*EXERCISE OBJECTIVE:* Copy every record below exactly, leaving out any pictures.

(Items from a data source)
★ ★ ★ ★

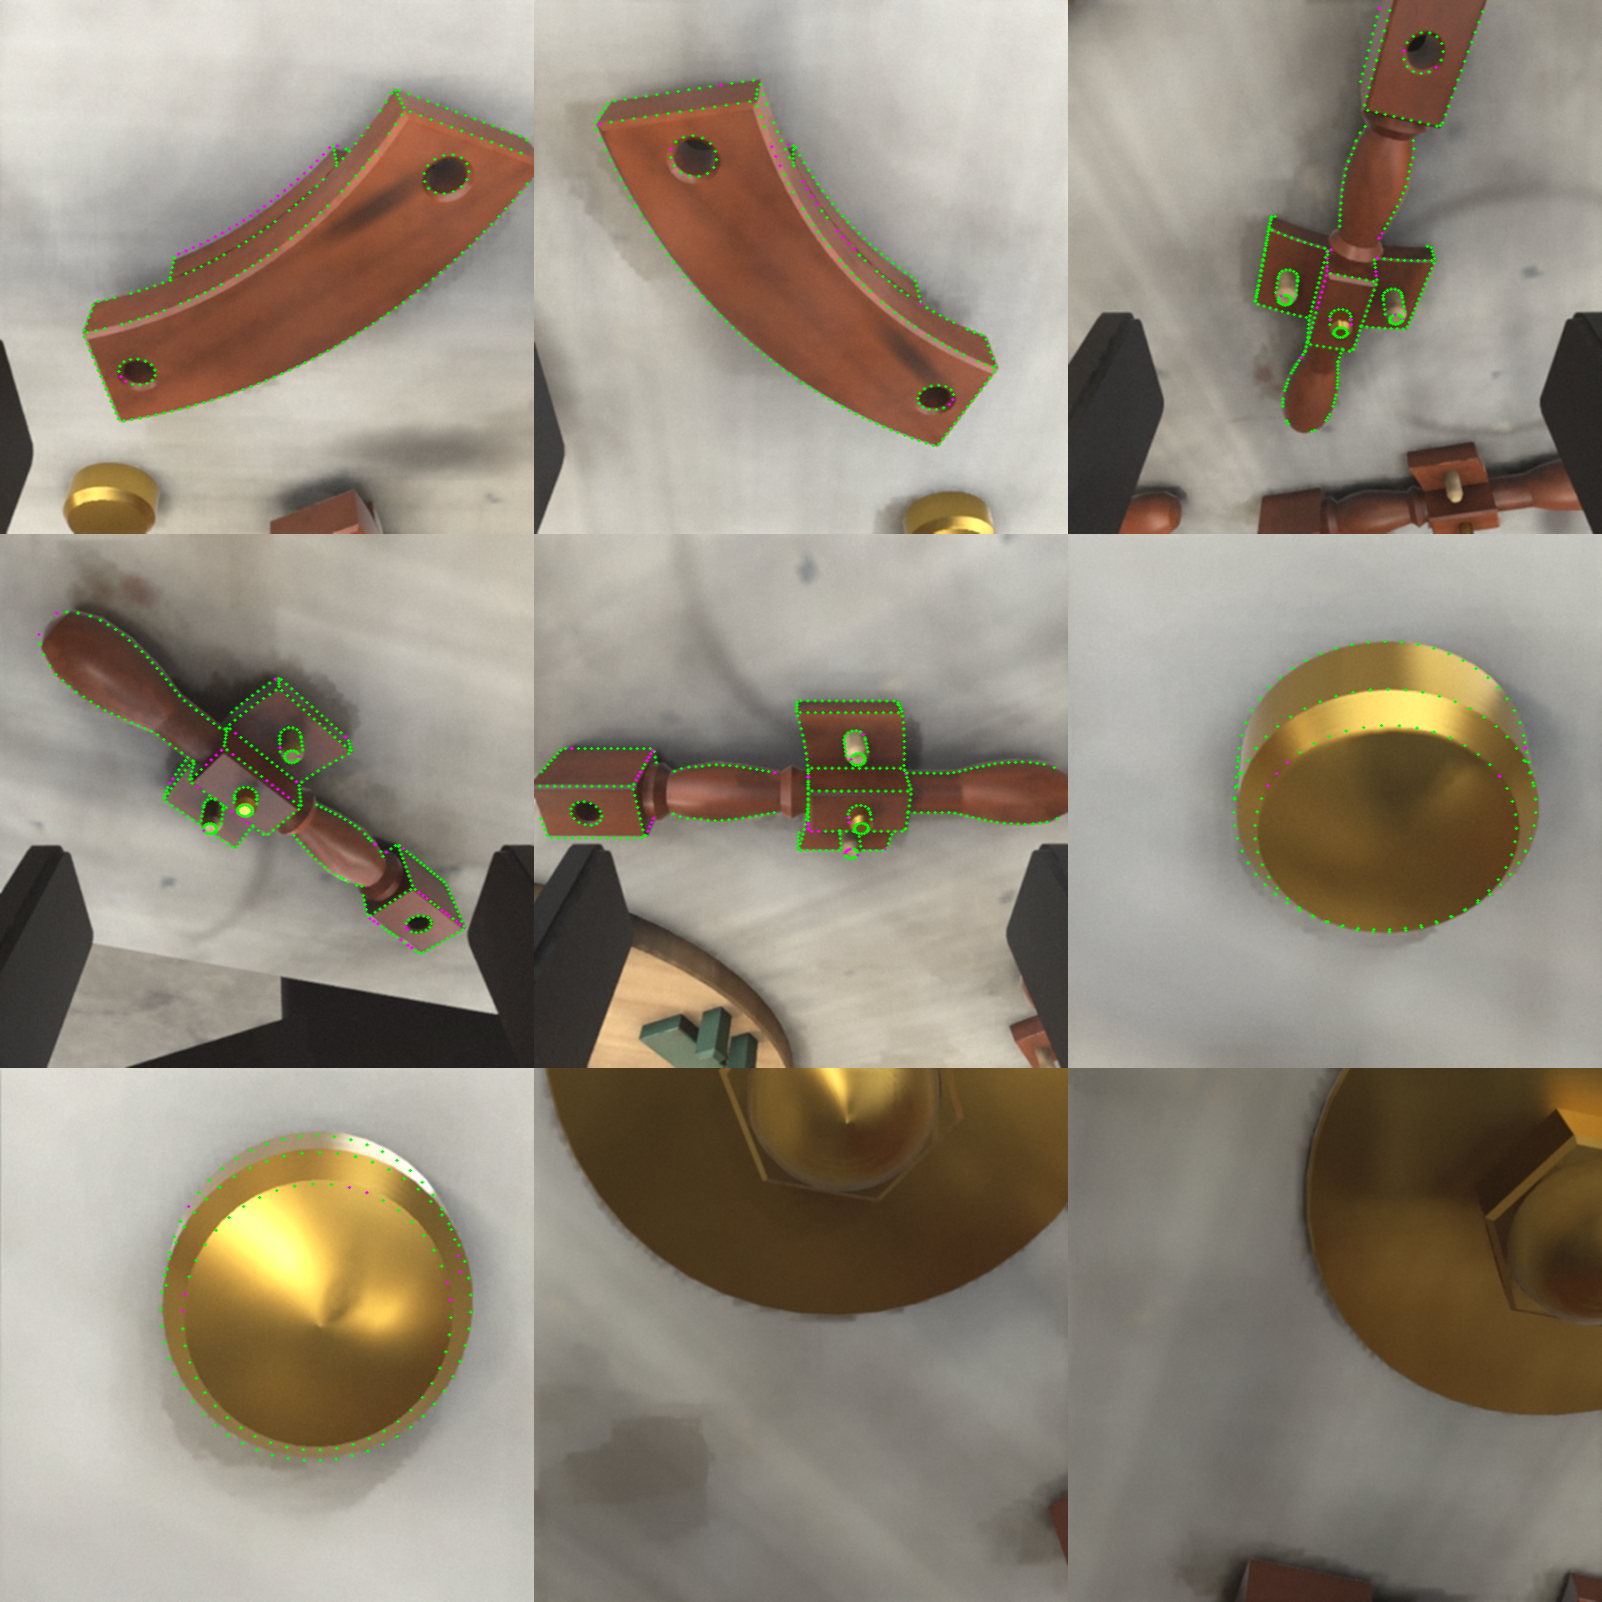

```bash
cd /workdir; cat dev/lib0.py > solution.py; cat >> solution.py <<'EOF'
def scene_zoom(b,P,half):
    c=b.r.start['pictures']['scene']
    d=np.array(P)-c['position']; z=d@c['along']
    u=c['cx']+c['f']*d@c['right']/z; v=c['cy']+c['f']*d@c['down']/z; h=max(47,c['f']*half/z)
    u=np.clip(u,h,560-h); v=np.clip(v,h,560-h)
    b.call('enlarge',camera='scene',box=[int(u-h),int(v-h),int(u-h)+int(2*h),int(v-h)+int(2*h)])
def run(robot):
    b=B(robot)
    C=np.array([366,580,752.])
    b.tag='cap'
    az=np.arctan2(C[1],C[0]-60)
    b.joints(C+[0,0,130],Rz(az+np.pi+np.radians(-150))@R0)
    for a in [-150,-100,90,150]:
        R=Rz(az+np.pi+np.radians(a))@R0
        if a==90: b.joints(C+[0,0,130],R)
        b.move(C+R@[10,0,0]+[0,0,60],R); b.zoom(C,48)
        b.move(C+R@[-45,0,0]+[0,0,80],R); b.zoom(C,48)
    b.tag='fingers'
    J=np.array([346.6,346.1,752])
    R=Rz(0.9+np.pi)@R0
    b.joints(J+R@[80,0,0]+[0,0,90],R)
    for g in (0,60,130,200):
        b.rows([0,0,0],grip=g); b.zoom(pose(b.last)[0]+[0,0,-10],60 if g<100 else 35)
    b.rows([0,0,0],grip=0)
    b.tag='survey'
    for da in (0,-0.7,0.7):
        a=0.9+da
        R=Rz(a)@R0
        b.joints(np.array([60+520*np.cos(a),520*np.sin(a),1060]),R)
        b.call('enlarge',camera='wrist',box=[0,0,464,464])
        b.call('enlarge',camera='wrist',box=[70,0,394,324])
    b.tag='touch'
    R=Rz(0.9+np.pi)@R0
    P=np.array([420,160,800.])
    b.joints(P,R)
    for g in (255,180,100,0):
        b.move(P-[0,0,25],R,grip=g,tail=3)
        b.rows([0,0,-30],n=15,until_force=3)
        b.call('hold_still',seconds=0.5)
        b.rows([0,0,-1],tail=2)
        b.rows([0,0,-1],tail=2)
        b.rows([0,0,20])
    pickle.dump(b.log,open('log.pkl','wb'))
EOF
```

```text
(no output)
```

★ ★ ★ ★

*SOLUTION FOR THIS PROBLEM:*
```bash
cd /workdir; cat dev/lib0.py > solution.py; cat >> solution.py <<'EOF'
def scene_zoom(b,P,half):
    c=b.r.start['pictures']['scene']
    d=np.array(P)-c['position']; z=d@c['along']
    u=c['cx']+c['f']*d@c['right']/z; v=c['cy']+c['f']*d@c['down']/z; h=max(47,c['f']*half/z)
    u=np.clip(u,h,560-h); v=np.clip(v,h,560-h)
    b.call('enlarge',camera='scene',box=[int(u-h),int(v-h),int(u-h)+int(2*h),int(v-h)+int(2*h)])
def run(robot):
    b=B(robot)
    C=np.array([366,580,752.])
    b.tag='cap'
    az=np.arctan2(C[1],C[0]-60)
    b.joints(C+[0,0,130],Rz(az+np.pi+np.radians(-150))@R0)
    for a in [-150,-100,90,150]:
        R=Rz(az+np.pi+np.radians(a))@R0
        if a==90: b.joints(C+[0,0,130],R)
        b.move(C+R@[10,0,0]+[0,0,60],R); b.zoom(C,48)
        b.move(C+R@[-45,0,0]+[0,0,80],R); b.zoom(C,48)
    b.tag='fingers'
    J=np.array([346.6,346.1,752])
    R=Rz(0.9+np.pi)@R0
    b.joints(J+R@[80,0,0]+[0,0,90],R)
    for g in (0,60,130,200):
        b.rows([0,0,0],grip=g); b.zoom(pose(b.last)[0]+[0,0,-10],60 if g<100 else 35)
    b.rows([0,0,0],grip=0)
    b.tag='survey'
    for da in (0,-0.7,0.7):
        a=0.9+da
        R=Rz(a)@R0
        b.joints(np.array([60+520*np.cos(a),520*np.sin(a),1060]),R)
        b.call('enlarge',camera='wrist',box=[0,0,464,464])
        b.call('enlarge',camera='wrist',box=[70,0,394,324])
    b.tag='touch'
    R=Rz(0.9+np.pi)@R0
    P=np.array([420,160,800.])
    b.joints(P,R)
    for g in (255,180,100,0):
        b.move(P-[0,0,25],R,grip=g,tail=3)
        b.rows([0,0,-30],n=15,until_force=3)
        b.call('hold_still',seconds=0.5)
        b.rows([0,0,-1],tail=2)
        b.rows([0,0,-1],tail=2)
        b.rows([0,0,20])
    pickle.dump(b.log,open('log.pkl','wb'))
EOF
```

```text
(no output)
```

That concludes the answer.